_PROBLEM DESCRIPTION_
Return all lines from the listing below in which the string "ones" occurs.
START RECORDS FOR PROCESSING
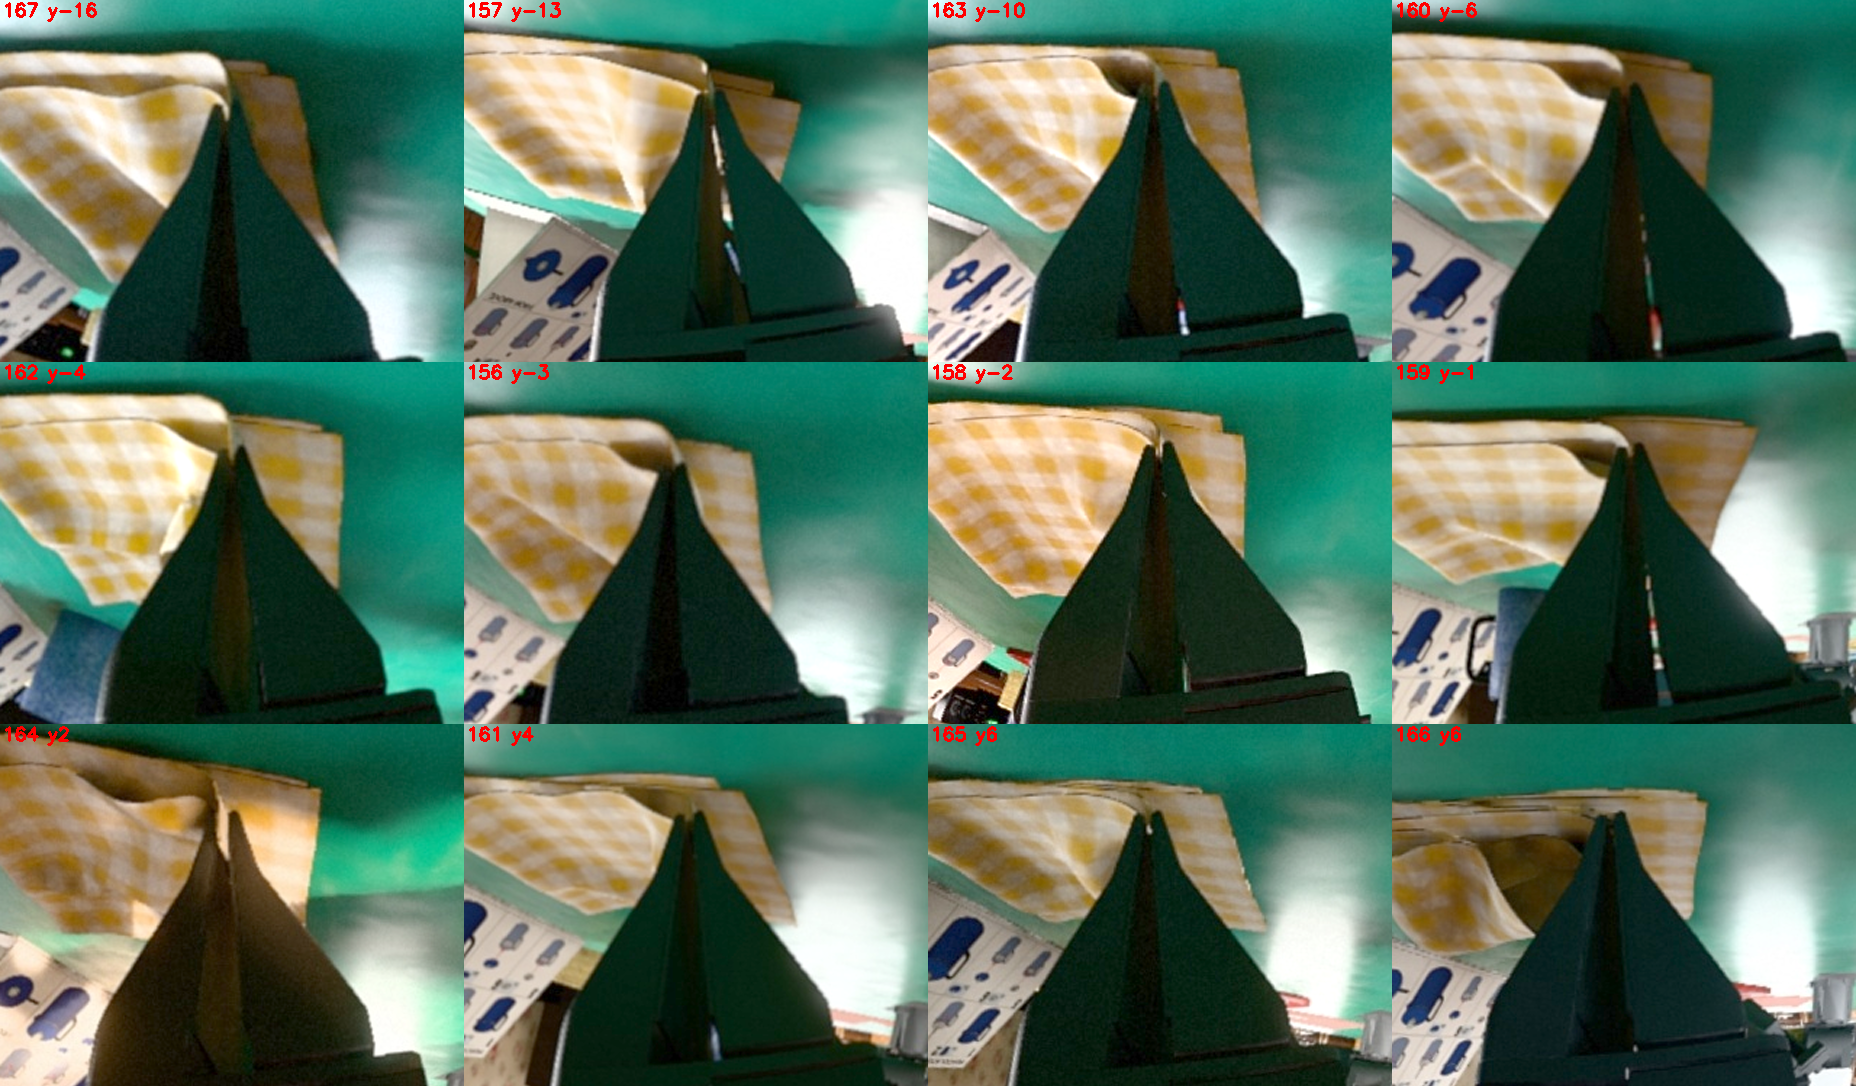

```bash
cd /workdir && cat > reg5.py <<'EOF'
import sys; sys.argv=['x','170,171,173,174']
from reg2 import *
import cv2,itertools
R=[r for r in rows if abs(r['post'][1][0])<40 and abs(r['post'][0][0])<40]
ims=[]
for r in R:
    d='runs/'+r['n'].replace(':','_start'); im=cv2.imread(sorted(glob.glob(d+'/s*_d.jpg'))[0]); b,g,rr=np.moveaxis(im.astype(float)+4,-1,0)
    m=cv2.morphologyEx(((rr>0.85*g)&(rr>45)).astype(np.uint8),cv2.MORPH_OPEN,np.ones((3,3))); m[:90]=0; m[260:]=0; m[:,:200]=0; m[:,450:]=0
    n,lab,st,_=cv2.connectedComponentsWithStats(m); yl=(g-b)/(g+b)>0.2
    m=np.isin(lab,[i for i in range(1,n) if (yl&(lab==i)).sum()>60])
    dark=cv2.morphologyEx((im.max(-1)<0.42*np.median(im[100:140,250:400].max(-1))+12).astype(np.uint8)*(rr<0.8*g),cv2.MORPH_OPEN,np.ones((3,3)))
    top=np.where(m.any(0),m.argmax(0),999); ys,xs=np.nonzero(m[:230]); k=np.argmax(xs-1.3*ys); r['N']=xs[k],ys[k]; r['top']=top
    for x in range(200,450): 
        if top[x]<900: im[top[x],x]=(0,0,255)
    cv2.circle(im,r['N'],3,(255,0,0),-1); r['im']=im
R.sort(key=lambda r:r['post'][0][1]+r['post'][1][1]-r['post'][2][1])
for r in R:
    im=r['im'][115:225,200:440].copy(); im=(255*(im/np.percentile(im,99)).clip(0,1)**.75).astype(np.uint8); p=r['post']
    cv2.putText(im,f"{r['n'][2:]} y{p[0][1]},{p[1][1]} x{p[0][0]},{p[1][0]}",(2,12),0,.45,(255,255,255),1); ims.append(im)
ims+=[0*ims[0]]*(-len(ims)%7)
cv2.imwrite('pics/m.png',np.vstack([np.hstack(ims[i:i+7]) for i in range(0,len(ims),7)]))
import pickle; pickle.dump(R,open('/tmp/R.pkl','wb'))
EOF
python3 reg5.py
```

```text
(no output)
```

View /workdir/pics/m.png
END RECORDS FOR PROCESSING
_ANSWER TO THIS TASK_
    m=cv2.morphologyEx(((rr>0.85*g)&(rr>45)).astype(np.uint8),cv2.MORPH_OPEN,np.ones((3,3))); m[:90]=0; m[260:]=0; m[:,:200]=0; m[:,450:]=0
    dark=cv2.morphologyEx((im.max(-1)<0.42*np.median(im[100:140,250:400].max(-1))+12).astype(np.uint8)*(rr<0.8*g),cv2.MORPH_OPEN,np.ones((3,3)))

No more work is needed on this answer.